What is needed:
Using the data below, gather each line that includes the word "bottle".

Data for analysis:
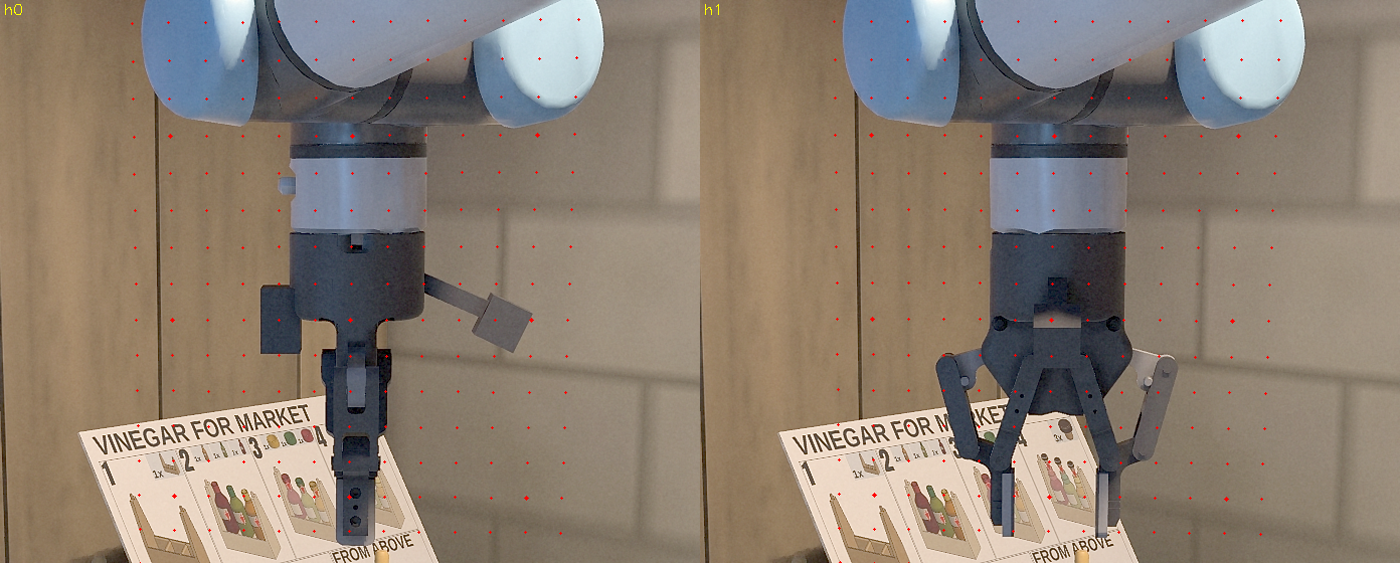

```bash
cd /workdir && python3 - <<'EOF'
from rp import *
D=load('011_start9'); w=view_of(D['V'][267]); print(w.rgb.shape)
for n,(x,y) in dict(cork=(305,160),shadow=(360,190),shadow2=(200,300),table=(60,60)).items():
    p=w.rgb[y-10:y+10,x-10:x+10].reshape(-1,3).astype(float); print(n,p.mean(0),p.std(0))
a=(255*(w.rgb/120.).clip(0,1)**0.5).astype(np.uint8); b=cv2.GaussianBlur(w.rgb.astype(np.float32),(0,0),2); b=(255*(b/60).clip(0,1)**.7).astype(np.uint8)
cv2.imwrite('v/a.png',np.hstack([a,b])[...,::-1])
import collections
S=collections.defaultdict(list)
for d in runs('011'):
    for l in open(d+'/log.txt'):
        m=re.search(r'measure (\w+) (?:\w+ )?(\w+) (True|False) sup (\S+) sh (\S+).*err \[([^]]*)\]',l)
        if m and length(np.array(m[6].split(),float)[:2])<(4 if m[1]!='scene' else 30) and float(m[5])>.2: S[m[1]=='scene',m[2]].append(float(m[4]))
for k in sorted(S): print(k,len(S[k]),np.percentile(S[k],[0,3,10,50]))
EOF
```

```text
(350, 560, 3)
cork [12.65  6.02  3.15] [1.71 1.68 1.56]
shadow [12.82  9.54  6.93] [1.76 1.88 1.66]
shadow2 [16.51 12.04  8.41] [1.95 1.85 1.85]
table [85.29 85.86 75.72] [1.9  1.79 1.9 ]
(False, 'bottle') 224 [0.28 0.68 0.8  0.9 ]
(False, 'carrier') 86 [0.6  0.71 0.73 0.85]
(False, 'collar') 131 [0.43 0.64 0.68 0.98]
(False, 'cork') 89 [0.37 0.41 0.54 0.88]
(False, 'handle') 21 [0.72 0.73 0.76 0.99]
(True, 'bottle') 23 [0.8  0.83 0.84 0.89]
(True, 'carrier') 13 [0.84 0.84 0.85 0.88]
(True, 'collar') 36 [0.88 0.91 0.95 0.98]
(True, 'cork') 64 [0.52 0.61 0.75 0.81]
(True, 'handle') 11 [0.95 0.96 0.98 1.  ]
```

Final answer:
(False, 'bottle') 224 [0.28 0.68 0.8  0.9 ]
(True, 'bottle') 23 [0.8  0.83 0.84 0.89]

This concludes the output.